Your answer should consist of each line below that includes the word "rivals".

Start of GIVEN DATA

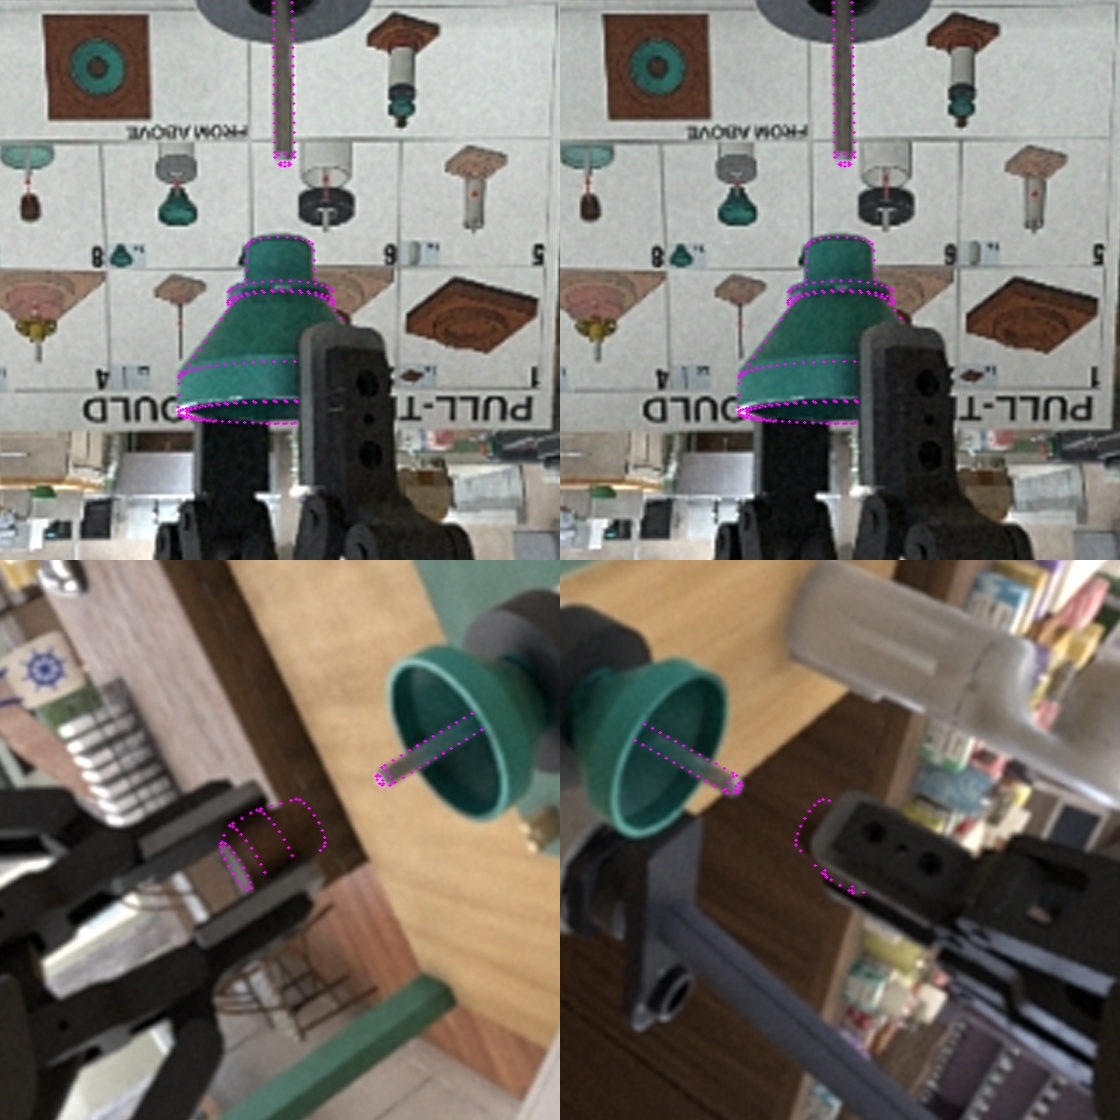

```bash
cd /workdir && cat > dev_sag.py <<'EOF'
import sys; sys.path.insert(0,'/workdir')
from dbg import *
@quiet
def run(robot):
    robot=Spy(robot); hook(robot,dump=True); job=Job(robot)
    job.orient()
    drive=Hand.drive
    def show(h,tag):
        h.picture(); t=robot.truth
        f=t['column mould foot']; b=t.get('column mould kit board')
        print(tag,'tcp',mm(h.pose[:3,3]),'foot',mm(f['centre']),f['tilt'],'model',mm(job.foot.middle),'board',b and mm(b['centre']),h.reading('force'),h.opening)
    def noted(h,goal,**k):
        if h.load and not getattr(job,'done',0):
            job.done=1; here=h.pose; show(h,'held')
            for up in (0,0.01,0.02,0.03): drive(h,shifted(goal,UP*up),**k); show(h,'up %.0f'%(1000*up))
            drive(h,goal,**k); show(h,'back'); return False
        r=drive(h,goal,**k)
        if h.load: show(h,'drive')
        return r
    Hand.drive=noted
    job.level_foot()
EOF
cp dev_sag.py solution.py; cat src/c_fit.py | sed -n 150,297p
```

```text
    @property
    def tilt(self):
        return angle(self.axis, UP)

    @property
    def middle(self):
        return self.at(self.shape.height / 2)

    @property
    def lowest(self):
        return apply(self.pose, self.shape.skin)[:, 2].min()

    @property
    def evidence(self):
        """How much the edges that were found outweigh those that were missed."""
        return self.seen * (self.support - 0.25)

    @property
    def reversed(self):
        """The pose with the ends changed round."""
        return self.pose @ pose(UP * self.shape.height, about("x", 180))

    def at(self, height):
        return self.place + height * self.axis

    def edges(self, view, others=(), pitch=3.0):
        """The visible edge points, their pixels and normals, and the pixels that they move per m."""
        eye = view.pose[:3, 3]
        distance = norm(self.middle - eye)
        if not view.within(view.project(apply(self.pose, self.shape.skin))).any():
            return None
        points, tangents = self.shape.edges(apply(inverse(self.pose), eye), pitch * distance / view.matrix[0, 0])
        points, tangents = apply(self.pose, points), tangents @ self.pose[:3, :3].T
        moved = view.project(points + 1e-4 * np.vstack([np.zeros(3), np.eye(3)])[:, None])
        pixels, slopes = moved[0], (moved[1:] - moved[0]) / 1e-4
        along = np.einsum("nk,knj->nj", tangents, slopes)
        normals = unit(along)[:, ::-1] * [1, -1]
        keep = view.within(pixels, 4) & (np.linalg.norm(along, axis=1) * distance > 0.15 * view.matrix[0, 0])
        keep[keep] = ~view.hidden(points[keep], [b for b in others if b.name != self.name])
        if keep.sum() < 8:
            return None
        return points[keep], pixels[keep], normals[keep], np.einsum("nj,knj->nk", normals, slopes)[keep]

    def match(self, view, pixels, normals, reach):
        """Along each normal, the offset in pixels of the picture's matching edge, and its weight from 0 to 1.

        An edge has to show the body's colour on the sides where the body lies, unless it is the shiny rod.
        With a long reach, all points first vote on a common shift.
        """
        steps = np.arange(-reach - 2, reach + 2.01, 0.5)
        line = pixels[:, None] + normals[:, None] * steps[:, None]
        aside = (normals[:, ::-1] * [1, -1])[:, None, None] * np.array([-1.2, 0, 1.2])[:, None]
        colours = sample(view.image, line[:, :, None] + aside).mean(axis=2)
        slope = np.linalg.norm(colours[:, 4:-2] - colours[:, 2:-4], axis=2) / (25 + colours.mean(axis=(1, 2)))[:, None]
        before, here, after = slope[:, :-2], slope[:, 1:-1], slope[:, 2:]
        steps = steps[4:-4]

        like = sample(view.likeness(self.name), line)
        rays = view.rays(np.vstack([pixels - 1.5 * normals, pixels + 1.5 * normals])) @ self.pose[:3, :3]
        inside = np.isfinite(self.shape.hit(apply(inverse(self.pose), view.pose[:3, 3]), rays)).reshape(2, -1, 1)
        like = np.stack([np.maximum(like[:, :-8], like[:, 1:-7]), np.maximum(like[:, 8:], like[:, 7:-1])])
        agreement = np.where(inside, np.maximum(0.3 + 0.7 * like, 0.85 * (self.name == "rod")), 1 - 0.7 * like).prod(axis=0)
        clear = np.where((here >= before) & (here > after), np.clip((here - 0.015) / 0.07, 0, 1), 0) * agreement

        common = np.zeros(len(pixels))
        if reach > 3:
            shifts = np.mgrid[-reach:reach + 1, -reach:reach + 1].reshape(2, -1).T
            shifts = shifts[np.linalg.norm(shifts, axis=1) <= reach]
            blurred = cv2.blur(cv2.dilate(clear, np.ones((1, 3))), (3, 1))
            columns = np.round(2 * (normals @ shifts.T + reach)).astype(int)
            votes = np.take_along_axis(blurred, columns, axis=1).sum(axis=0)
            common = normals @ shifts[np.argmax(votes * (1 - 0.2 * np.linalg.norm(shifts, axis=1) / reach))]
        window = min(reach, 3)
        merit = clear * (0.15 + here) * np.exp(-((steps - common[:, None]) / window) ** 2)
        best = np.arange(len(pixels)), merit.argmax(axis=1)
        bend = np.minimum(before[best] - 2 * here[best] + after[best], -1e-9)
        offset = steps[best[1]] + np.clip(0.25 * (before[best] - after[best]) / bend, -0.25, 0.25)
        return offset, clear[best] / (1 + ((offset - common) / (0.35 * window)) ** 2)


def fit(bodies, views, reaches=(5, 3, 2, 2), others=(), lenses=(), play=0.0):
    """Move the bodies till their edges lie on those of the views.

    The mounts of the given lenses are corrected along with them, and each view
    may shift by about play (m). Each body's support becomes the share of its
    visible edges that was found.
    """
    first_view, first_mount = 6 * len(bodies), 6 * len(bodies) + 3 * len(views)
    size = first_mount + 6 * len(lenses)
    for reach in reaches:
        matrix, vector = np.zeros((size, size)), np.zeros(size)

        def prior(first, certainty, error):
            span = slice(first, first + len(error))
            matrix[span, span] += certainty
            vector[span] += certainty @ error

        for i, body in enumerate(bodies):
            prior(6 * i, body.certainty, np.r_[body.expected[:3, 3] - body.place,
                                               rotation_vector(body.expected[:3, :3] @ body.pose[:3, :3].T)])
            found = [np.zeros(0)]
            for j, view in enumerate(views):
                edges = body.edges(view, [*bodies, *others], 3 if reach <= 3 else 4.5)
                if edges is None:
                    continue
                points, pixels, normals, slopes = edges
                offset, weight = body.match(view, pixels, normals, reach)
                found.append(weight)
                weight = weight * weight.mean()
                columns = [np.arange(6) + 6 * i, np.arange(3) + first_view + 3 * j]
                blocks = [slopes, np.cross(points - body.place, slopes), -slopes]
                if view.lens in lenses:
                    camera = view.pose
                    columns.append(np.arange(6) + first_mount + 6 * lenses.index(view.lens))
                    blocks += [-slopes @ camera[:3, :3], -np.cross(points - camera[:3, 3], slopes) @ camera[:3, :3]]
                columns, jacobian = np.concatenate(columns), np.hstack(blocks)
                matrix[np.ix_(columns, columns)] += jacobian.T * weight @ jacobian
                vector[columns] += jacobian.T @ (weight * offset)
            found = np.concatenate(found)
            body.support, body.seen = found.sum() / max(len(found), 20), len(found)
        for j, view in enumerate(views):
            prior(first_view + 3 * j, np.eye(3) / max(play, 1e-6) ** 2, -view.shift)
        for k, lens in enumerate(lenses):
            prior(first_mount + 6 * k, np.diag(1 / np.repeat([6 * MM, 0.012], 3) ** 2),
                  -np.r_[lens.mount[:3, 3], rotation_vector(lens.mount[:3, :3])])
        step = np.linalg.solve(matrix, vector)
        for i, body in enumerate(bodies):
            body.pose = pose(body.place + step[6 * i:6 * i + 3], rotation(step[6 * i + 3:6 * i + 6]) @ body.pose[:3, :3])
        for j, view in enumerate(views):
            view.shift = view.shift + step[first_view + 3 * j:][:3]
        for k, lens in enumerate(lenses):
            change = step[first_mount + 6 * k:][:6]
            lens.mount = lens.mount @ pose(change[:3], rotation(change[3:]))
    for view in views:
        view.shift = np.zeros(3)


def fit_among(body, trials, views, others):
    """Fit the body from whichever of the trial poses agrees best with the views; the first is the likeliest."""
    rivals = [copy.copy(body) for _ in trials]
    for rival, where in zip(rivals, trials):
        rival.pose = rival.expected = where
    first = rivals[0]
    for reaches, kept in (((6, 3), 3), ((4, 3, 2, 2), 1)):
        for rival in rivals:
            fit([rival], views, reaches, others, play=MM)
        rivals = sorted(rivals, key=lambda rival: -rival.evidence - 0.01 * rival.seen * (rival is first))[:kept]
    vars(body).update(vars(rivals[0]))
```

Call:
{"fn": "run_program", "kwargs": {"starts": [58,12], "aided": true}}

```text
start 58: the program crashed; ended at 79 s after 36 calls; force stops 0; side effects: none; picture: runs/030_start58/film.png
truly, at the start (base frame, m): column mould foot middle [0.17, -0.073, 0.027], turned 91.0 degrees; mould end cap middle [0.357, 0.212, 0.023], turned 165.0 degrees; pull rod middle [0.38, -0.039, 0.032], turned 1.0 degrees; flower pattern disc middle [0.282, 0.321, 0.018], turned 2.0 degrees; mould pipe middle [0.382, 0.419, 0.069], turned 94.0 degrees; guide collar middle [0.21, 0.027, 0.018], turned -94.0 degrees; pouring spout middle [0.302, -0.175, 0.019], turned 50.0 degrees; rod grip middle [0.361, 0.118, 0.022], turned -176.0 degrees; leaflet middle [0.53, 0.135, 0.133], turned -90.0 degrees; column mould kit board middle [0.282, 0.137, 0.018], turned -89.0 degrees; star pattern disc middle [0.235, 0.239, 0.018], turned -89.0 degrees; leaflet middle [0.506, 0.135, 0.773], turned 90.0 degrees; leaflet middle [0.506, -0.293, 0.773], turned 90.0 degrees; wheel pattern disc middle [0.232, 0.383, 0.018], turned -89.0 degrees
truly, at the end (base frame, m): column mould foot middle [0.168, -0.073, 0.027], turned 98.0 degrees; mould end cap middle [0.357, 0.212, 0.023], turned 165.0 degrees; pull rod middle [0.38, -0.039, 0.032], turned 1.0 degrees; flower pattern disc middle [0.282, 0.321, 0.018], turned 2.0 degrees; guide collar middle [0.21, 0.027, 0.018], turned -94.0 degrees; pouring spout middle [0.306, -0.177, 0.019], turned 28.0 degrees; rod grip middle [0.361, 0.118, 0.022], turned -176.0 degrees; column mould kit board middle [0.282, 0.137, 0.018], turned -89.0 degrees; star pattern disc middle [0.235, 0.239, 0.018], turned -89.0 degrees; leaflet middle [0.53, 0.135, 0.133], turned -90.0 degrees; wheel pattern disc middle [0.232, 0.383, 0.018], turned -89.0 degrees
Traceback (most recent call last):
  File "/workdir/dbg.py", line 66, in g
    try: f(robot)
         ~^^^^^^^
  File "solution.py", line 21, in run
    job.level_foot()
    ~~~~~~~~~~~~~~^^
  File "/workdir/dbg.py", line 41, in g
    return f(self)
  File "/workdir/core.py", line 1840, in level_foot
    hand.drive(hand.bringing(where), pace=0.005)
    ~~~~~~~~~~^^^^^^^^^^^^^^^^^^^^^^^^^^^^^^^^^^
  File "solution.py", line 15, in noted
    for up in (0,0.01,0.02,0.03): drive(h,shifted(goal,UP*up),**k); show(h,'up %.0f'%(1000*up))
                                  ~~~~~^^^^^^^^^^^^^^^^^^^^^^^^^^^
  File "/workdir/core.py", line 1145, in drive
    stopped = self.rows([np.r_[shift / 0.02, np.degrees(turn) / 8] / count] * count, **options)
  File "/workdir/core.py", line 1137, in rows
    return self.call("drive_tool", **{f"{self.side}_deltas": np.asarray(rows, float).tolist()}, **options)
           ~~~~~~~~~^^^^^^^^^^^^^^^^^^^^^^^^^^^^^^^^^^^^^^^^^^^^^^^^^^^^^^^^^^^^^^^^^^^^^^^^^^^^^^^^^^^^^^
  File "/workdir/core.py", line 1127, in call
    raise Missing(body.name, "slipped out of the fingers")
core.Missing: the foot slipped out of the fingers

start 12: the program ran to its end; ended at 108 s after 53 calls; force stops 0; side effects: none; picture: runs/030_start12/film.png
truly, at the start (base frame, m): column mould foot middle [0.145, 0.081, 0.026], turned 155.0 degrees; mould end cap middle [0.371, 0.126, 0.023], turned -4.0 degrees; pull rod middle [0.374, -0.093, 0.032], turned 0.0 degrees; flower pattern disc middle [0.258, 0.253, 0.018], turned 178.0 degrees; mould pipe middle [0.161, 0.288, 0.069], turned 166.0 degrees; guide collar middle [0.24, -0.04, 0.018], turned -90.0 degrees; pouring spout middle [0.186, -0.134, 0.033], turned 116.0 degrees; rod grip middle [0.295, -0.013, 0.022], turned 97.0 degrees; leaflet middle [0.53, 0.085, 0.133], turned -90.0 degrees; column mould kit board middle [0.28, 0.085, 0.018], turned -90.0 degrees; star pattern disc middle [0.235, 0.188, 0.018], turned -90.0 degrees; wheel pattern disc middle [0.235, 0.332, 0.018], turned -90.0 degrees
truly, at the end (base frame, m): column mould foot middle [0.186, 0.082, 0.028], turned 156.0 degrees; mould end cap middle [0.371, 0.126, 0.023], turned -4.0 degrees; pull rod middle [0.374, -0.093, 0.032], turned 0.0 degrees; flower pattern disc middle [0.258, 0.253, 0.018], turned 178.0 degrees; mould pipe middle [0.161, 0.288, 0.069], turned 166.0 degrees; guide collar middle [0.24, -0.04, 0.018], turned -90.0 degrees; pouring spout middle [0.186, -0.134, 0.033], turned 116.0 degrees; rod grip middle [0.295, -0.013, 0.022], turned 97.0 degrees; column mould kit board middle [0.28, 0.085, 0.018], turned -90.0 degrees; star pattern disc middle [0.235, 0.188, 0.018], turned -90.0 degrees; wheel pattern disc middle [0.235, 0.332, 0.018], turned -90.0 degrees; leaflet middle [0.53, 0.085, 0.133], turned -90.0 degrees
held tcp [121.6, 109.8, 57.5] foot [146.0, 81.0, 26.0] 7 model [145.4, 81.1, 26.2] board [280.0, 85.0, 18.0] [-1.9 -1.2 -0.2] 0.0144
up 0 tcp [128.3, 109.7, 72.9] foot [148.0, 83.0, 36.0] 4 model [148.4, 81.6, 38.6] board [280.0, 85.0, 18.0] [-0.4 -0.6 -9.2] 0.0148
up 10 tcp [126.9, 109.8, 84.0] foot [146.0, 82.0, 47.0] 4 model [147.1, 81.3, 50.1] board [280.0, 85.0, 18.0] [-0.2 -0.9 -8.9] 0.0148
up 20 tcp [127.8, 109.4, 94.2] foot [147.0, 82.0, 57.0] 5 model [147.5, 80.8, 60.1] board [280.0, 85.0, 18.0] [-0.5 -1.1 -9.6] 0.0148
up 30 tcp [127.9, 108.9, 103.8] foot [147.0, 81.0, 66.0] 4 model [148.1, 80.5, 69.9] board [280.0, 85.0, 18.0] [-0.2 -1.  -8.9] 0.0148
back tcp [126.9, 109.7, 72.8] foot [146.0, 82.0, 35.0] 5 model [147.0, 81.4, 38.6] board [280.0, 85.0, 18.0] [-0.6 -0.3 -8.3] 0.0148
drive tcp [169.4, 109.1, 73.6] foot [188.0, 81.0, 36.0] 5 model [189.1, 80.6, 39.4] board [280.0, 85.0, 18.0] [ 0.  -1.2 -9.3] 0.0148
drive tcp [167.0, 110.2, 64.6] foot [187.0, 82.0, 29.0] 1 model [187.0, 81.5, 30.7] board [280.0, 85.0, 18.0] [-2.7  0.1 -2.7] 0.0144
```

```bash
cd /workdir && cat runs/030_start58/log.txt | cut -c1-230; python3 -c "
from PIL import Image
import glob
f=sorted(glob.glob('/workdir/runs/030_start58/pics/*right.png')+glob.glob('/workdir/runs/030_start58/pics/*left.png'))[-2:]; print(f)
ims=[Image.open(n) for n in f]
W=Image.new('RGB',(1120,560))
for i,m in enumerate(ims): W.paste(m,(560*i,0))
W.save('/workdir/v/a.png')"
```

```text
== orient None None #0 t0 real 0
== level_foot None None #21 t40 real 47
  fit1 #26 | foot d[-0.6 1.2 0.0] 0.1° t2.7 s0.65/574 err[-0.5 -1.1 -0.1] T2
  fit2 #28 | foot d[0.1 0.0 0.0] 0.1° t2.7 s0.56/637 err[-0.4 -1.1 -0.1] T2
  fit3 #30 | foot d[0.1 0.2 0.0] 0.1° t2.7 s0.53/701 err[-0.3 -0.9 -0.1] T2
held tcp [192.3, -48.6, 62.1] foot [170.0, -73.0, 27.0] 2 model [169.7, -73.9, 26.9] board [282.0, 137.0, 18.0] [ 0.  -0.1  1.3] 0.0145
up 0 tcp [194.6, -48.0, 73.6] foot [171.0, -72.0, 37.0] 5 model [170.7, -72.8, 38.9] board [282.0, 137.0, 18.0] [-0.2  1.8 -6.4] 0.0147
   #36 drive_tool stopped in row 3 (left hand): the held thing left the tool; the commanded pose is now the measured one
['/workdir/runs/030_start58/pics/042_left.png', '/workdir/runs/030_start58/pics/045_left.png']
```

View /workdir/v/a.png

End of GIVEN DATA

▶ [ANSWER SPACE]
    rivals = [copy.copy(body) for _ in trials]
    for rival, where in zip(rivals, trials):
    first = rivals[0]
        for rival in rivals:
        rivals = sorted(rivals, key=lambda rival: -rival.evidence - 0.01 * rival.seen * (rival is first))[:kept]
    vars(body).update(vars(rivals[0]))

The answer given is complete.